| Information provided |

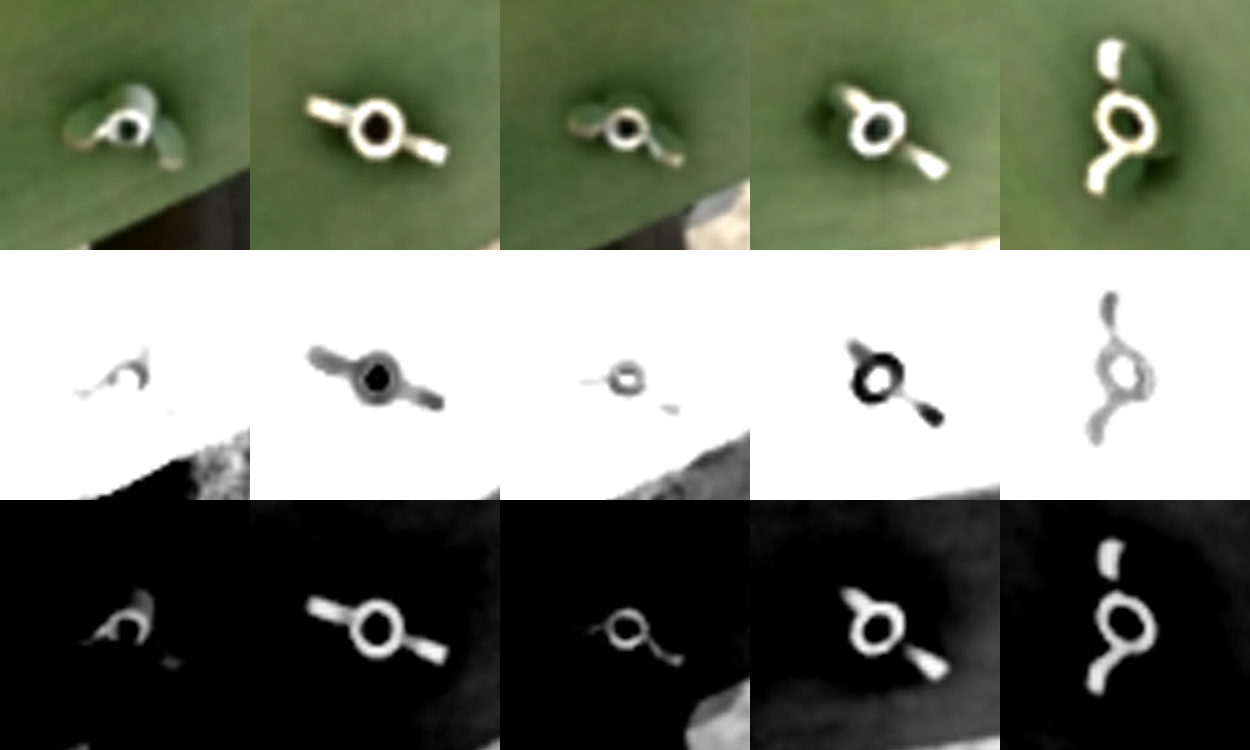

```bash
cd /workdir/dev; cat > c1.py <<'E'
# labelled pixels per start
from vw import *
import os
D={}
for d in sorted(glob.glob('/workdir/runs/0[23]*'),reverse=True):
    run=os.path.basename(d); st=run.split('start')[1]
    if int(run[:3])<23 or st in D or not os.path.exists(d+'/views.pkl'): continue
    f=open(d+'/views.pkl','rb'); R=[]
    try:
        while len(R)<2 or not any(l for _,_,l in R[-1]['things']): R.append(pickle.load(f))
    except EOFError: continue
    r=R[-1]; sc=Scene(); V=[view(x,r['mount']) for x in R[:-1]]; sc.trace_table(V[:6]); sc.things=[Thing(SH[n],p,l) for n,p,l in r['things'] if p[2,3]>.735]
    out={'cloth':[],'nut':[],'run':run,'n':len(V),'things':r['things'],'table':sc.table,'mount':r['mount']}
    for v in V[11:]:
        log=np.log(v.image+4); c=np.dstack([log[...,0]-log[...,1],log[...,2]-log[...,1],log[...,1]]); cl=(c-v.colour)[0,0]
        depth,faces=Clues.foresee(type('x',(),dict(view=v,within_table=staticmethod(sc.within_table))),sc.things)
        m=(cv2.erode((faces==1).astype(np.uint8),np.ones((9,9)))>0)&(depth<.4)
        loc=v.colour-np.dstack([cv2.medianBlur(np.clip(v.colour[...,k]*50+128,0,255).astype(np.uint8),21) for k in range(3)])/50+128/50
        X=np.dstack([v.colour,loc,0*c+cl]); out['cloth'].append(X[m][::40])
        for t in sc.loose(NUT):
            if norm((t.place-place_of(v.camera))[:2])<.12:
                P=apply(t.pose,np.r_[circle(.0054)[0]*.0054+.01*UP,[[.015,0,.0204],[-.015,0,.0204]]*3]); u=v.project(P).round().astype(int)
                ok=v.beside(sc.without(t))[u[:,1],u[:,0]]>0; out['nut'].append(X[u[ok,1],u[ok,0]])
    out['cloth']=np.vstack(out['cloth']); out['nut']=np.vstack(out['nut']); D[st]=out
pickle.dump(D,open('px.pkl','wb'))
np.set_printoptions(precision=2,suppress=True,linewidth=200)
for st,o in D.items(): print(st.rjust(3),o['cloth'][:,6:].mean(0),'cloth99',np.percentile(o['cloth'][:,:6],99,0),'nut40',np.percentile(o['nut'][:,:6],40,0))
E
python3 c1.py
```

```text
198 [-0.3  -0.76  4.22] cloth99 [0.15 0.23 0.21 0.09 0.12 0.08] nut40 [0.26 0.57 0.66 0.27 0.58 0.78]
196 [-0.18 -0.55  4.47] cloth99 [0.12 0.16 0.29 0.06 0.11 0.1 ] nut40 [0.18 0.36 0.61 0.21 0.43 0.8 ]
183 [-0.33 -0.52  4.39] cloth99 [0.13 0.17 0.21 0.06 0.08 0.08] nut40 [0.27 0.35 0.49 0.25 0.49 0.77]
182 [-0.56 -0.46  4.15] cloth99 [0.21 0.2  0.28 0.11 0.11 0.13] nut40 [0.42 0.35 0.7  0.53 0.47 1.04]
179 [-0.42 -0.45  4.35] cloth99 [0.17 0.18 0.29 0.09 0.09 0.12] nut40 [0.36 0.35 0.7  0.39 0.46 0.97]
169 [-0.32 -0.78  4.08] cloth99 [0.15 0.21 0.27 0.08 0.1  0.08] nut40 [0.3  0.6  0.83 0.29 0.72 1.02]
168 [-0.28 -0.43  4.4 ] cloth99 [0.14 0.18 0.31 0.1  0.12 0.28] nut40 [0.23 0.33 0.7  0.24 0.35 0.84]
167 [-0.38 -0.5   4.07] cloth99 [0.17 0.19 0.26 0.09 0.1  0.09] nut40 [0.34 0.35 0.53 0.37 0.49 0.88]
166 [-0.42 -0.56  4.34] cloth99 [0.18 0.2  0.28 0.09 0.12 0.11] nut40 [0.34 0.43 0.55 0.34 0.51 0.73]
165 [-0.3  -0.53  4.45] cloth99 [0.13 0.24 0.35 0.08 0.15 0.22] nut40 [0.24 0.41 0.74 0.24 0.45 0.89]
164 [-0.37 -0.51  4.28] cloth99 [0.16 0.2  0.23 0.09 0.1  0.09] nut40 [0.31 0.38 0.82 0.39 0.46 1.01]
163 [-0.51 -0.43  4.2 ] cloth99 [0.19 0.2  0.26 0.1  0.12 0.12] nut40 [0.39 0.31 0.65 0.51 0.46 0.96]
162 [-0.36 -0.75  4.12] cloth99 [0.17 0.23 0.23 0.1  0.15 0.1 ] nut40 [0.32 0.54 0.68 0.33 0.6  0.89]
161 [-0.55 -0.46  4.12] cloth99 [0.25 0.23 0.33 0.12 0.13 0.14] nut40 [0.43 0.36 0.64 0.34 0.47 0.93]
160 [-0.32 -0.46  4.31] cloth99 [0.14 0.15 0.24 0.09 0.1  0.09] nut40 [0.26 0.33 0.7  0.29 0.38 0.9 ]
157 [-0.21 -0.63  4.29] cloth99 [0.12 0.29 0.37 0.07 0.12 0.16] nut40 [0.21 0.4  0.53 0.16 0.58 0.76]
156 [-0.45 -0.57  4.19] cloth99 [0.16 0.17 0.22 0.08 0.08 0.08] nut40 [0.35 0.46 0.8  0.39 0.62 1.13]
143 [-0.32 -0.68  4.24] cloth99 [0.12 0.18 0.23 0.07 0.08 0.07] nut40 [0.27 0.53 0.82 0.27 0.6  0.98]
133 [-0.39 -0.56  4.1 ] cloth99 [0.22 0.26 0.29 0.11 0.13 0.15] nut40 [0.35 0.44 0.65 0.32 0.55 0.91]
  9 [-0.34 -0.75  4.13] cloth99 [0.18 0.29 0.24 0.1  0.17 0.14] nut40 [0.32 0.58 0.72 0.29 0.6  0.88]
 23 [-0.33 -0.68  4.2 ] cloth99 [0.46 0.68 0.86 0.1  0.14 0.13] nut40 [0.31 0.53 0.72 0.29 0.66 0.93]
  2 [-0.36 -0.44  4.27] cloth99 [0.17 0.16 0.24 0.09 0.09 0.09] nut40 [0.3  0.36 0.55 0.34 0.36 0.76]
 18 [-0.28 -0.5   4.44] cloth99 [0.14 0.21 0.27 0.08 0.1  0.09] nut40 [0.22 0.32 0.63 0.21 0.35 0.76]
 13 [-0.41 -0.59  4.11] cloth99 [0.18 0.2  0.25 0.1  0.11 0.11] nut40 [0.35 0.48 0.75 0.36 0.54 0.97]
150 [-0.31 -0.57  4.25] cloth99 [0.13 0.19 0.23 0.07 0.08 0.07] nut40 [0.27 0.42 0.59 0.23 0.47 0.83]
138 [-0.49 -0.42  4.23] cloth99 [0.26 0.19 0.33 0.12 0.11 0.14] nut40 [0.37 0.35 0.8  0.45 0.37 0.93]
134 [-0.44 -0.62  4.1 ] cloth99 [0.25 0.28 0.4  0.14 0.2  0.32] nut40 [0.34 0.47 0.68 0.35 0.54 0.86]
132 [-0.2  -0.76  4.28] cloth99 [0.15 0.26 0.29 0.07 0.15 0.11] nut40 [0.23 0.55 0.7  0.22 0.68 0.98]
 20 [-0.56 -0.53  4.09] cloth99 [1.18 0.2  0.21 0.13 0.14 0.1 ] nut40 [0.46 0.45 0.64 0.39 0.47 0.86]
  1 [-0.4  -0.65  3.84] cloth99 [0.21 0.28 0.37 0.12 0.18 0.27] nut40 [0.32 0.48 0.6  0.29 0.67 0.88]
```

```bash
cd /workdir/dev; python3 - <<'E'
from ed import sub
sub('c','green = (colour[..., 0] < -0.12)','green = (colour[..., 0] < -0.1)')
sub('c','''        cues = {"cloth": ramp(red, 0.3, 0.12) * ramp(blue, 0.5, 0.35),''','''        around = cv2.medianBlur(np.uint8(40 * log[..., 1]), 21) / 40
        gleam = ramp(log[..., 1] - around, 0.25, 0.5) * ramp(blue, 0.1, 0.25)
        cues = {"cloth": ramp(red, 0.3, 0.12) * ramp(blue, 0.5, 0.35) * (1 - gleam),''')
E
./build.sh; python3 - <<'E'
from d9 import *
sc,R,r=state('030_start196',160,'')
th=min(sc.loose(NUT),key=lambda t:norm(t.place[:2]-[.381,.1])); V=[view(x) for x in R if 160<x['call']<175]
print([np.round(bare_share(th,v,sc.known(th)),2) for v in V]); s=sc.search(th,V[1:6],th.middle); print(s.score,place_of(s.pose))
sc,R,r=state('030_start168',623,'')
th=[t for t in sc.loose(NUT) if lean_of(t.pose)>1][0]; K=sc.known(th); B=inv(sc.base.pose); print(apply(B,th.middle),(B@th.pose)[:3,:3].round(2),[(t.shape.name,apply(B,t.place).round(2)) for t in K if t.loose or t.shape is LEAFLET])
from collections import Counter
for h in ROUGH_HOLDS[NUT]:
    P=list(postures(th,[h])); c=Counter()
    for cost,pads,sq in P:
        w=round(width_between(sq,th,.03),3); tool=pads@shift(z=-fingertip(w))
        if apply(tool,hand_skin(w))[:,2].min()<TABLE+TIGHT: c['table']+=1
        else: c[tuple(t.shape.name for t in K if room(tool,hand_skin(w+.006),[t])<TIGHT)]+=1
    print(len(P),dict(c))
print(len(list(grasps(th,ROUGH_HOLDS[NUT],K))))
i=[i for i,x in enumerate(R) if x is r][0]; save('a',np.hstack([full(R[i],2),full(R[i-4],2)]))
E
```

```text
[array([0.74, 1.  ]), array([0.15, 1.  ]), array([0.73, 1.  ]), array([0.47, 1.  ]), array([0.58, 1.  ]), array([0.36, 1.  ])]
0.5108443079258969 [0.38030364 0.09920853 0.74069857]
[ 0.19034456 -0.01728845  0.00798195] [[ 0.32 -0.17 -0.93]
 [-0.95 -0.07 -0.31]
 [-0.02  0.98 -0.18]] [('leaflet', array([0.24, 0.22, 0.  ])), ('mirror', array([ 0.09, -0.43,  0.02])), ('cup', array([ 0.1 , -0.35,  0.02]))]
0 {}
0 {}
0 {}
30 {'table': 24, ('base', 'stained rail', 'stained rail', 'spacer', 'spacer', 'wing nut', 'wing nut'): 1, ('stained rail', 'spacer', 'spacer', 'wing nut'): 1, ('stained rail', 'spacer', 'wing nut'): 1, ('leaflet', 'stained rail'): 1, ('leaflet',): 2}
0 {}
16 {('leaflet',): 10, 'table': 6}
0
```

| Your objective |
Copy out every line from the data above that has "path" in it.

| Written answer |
    run=os.path.basename(d); st=run.split('start')[1]
    if int(run[:3])<23 or st in D or not os.path.exists(d+'/views.pkl'): continue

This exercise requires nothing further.